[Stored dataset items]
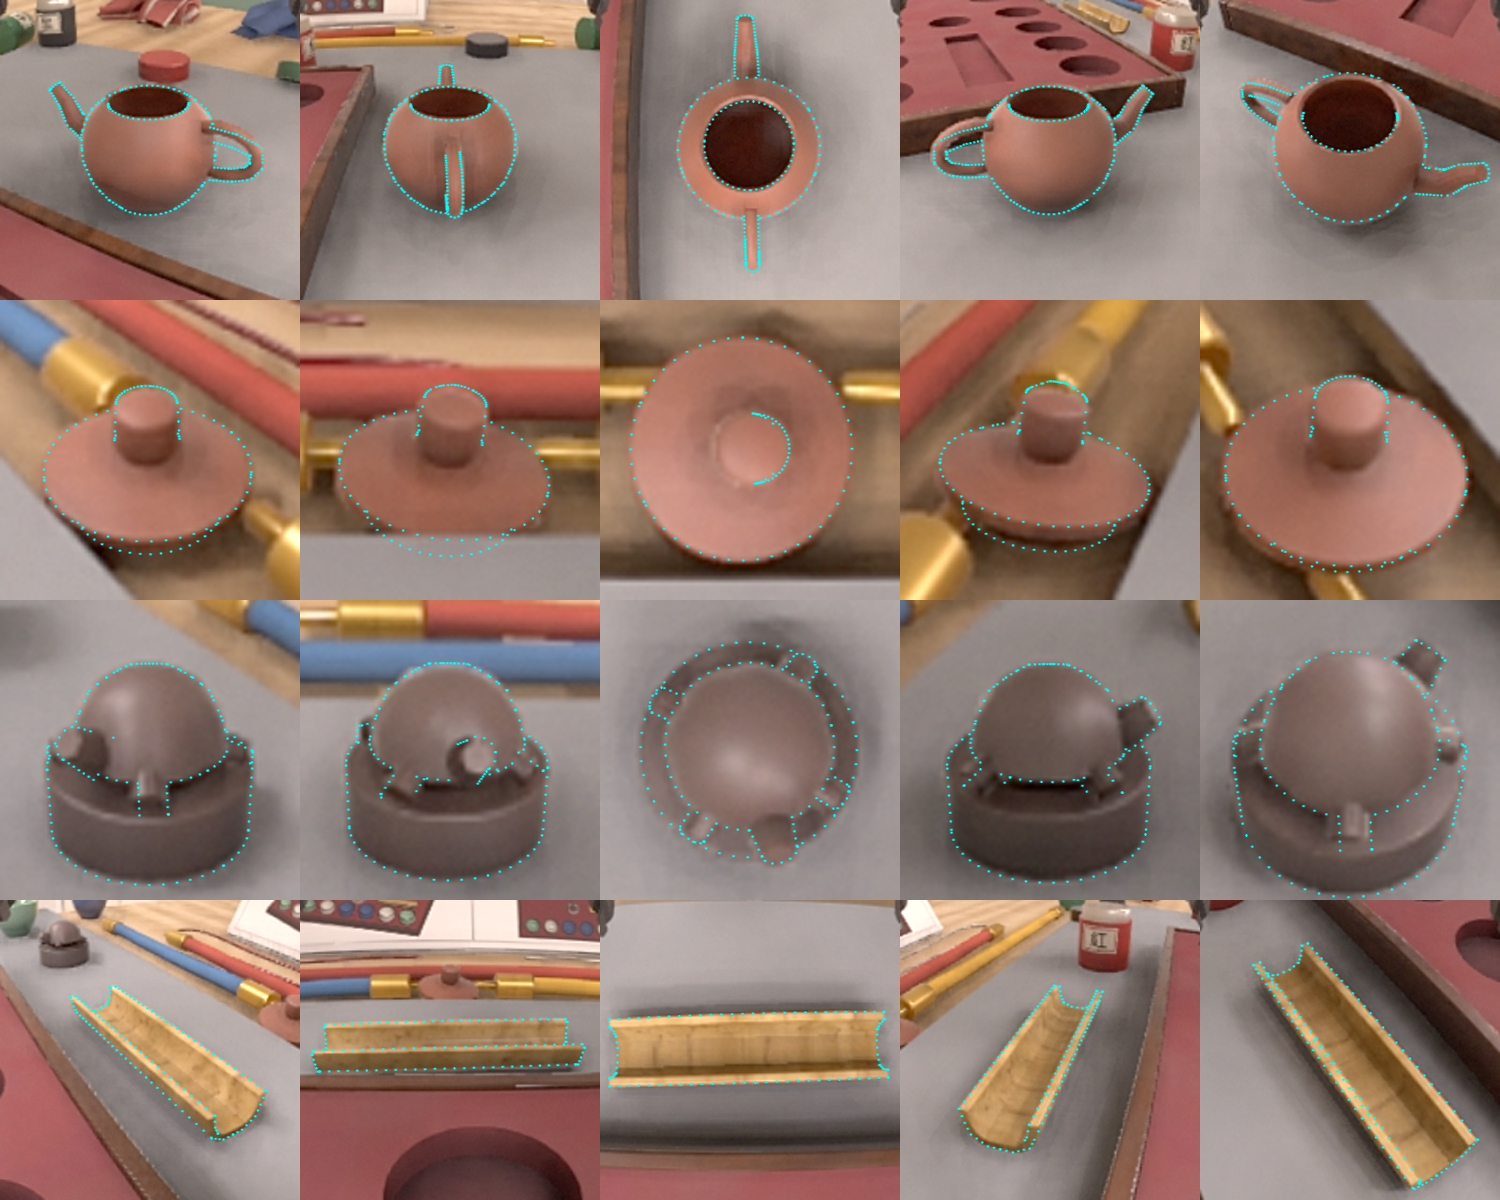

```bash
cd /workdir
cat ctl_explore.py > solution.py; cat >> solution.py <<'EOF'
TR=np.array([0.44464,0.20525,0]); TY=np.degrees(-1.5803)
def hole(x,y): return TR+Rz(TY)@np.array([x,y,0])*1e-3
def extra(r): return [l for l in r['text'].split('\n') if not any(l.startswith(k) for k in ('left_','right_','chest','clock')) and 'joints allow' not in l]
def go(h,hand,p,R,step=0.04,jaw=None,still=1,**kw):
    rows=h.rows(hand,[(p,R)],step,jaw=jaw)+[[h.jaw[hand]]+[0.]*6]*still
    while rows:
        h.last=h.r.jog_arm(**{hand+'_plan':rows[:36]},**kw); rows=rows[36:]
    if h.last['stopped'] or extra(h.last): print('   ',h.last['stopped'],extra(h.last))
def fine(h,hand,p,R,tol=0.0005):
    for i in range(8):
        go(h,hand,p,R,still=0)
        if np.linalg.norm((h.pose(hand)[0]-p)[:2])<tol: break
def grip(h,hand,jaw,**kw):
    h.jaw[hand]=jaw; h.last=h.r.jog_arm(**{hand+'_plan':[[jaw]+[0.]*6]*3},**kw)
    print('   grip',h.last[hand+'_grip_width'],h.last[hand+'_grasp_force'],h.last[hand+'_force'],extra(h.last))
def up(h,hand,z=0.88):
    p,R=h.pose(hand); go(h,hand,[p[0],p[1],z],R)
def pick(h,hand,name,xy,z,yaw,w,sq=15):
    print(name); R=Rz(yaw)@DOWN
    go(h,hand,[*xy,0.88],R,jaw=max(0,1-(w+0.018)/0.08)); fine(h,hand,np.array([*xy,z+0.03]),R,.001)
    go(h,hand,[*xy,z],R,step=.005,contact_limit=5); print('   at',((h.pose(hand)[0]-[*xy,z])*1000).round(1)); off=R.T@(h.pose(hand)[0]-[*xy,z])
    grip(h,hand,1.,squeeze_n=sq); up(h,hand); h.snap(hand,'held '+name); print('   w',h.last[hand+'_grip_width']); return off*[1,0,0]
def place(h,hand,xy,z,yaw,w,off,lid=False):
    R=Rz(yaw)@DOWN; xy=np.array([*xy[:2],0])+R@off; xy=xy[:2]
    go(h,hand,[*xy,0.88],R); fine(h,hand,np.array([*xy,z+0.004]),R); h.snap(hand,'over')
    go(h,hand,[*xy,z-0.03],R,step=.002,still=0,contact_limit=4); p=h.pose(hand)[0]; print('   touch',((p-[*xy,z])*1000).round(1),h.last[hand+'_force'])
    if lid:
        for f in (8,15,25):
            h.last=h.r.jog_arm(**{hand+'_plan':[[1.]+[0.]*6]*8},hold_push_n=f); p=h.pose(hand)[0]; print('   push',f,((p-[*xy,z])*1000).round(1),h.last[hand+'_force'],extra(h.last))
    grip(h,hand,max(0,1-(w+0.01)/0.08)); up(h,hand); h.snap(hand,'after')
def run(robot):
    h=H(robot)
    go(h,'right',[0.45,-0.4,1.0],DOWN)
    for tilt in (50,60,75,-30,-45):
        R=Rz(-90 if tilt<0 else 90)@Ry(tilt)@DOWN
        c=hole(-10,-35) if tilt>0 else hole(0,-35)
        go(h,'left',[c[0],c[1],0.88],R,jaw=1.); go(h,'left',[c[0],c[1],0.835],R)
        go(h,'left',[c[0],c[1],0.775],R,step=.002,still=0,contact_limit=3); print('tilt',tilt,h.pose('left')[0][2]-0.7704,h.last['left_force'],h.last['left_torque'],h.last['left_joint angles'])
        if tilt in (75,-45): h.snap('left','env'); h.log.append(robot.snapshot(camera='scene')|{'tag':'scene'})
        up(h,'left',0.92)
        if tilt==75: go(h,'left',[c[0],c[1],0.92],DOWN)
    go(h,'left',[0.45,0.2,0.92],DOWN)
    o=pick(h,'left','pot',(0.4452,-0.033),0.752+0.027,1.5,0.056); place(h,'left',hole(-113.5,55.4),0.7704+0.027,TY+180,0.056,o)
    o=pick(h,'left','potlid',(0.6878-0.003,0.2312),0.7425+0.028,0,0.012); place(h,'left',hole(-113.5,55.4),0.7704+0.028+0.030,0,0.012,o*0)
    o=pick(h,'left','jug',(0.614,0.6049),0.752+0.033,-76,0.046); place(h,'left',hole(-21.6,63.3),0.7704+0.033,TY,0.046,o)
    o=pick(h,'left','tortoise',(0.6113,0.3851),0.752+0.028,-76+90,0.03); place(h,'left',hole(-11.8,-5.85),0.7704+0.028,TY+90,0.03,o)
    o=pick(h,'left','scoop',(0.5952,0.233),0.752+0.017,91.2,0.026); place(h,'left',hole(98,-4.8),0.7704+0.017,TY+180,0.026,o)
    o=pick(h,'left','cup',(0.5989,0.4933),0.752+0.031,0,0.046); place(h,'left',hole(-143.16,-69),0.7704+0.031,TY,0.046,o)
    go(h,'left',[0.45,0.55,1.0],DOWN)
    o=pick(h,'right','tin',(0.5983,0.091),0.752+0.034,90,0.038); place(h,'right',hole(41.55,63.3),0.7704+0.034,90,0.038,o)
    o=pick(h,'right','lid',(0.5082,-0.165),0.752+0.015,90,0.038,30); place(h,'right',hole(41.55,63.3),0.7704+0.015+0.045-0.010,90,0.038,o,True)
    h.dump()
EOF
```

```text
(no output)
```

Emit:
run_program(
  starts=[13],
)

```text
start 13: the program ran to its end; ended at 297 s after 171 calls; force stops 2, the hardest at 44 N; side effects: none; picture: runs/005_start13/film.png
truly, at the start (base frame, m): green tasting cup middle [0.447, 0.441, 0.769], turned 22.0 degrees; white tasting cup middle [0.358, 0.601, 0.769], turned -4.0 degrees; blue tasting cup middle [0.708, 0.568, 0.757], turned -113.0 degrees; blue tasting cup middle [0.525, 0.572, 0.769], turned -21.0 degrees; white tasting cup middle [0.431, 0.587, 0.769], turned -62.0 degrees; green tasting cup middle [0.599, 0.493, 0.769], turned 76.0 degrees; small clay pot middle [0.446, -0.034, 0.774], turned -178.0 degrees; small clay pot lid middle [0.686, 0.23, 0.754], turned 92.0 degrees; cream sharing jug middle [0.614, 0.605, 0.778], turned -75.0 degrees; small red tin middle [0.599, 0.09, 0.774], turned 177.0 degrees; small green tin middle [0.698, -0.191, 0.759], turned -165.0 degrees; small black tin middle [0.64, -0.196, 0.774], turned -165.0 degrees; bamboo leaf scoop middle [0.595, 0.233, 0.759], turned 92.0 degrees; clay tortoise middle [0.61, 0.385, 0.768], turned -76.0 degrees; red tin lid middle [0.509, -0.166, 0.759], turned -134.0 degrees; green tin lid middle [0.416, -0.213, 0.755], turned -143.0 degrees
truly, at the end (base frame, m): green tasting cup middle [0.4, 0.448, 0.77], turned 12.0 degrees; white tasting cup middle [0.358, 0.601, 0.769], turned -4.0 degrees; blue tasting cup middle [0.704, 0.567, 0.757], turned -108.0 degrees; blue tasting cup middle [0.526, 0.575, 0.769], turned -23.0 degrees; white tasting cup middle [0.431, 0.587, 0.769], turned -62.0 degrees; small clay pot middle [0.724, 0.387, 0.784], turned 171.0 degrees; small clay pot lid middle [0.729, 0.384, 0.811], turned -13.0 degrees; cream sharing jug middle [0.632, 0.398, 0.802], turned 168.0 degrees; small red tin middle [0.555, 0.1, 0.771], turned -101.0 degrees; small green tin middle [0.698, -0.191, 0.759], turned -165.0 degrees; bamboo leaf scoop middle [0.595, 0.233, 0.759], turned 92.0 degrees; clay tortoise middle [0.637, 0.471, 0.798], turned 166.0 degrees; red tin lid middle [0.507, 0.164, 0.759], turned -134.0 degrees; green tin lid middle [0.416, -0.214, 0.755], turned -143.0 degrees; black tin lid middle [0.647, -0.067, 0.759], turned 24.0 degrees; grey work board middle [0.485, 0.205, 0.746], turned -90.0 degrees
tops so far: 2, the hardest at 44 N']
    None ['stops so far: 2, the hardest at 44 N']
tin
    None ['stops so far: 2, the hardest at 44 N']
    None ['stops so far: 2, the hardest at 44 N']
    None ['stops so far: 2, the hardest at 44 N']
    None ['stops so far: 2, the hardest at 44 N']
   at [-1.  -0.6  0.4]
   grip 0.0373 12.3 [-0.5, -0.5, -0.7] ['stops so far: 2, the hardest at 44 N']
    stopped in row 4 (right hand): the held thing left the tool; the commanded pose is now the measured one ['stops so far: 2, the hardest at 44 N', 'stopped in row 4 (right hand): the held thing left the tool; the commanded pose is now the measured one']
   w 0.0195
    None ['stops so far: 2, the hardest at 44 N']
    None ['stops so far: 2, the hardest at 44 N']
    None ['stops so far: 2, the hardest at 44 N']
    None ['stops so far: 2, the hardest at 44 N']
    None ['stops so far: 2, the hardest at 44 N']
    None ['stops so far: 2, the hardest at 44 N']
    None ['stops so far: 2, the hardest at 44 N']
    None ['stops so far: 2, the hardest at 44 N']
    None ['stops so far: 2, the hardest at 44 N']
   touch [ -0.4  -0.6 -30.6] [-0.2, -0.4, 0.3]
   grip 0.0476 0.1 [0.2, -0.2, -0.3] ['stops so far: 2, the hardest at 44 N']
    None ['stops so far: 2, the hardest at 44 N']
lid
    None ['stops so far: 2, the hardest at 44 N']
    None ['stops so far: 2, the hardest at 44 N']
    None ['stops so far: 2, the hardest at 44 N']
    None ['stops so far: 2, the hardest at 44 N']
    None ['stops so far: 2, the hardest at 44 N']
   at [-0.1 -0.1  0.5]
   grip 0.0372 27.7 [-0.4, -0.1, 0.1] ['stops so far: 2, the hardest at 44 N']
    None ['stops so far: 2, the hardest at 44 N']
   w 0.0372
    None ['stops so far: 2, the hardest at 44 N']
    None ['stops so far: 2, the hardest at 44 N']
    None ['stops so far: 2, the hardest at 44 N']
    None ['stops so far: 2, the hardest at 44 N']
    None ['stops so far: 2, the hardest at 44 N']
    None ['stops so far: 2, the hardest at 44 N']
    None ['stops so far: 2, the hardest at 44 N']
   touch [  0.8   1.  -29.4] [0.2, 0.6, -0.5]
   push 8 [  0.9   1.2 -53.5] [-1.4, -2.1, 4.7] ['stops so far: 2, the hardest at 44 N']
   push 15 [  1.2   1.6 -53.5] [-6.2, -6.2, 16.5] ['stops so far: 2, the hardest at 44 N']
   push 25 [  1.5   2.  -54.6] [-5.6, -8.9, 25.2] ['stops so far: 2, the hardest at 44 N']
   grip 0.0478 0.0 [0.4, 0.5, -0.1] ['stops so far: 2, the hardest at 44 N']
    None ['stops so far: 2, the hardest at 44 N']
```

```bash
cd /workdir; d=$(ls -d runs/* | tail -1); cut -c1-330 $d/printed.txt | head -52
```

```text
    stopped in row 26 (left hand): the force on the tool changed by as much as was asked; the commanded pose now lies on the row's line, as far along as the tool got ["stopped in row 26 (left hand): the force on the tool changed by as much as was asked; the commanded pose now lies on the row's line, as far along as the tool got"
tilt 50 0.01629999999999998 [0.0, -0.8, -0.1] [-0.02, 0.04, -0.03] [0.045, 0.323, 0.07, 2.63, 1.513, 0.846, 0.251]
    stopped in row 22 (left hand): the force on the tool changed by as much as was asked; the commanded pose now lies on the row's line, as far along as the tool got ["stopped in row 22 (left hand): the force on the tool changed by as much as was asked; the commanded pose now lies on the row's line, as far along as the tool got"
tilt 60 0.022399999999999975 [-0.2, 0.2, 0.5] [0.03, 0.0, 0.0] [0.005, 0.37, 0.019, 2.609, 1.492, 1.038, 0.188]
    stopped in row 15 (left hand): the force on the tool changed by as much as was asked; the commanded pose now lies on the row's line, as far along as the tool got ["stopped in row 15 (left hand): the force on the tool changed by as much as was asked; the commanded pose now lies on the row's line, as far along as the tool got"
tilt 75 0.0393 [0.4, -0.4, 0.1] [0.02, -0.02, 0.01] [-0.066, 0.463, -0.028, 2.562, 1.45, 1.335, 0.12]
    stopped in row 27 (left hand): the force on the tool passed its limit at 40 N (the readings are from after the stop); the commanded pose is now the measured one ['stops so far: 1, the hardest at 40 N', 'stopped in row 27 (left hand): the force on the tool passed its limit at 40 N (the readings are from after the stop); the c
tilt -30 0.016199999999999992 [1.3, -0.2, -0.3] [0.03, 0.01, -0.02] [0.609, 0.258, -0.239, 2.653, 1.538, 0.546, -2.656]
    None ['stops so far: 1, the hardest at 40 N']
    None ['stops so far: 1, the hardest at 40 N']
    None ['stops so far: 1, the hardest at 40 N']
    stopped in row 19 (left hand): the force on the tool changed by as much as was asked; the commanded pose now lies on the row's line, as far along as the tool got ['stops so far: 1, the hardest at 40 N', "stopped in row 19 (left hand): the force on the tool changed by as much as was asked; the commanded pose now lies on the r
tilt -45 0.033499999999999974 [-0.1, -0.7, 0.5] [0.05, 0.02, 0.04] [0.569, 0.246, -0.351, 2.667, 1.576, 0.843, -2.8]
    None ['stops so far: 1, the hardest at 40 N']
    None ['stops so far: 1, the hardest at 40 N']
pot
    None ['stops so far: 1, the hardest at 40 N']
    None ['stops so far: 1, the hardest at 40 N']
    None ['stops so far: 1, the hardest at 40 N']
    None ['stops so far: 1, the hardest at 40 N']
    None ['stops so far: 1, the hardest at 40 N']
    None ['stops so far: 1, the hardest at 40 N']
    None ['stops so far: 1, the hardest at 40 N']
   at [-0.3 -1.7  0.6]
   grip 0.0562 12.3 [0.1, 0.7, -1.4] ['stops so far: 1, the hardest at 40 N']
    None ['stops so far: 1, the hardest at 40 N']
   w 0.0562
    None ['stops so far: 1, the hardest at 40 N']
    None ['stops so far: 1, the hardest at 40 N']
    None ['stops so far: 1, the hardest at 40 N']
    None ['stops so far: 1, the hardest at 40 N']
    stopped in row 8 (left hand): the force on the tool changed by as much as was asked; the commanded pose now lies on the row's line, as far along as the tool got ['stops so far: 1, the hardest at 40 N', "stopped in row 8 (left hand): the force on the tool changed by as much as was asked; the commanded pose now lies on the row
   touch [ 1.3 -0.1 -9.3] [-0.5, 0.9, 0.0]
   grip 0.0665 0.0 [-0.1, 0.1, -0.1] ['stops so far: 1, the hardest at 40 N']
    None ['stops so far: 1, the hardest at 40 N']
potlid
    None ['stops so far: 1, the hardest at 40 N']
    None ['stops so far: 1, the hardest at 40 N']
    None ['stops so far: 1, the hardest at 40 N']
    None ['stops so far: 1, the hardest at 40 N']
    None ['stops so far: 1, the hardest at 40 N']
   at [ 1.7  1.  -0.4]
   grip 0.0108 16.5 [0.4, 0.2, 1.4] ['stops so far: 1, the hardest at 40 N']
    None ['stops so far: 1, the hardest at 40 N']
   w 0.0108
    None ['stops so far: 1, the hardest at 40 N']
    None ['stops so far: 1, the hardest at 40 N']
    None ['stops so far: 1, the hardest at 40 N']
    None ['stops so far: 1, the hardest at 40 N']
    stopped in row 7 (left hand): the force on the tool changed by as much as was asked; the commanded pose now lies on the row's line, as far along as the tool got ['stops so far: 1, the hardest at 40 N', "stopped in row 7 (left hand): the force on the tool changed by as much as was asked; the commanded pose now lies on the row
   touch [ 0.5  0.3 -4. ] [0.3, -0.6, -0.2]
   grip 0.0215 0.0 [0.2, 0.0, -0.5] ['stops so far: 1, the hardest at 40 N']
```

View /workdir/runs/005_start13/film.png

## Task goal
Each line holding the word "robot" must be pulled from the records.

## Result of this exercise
def run(robot):
    h=H(robot)
        if tilt in (75,-45): h.snap('left','env'); h.log.append(robot.snapshot(camera='scene')|{'tag':'scene'})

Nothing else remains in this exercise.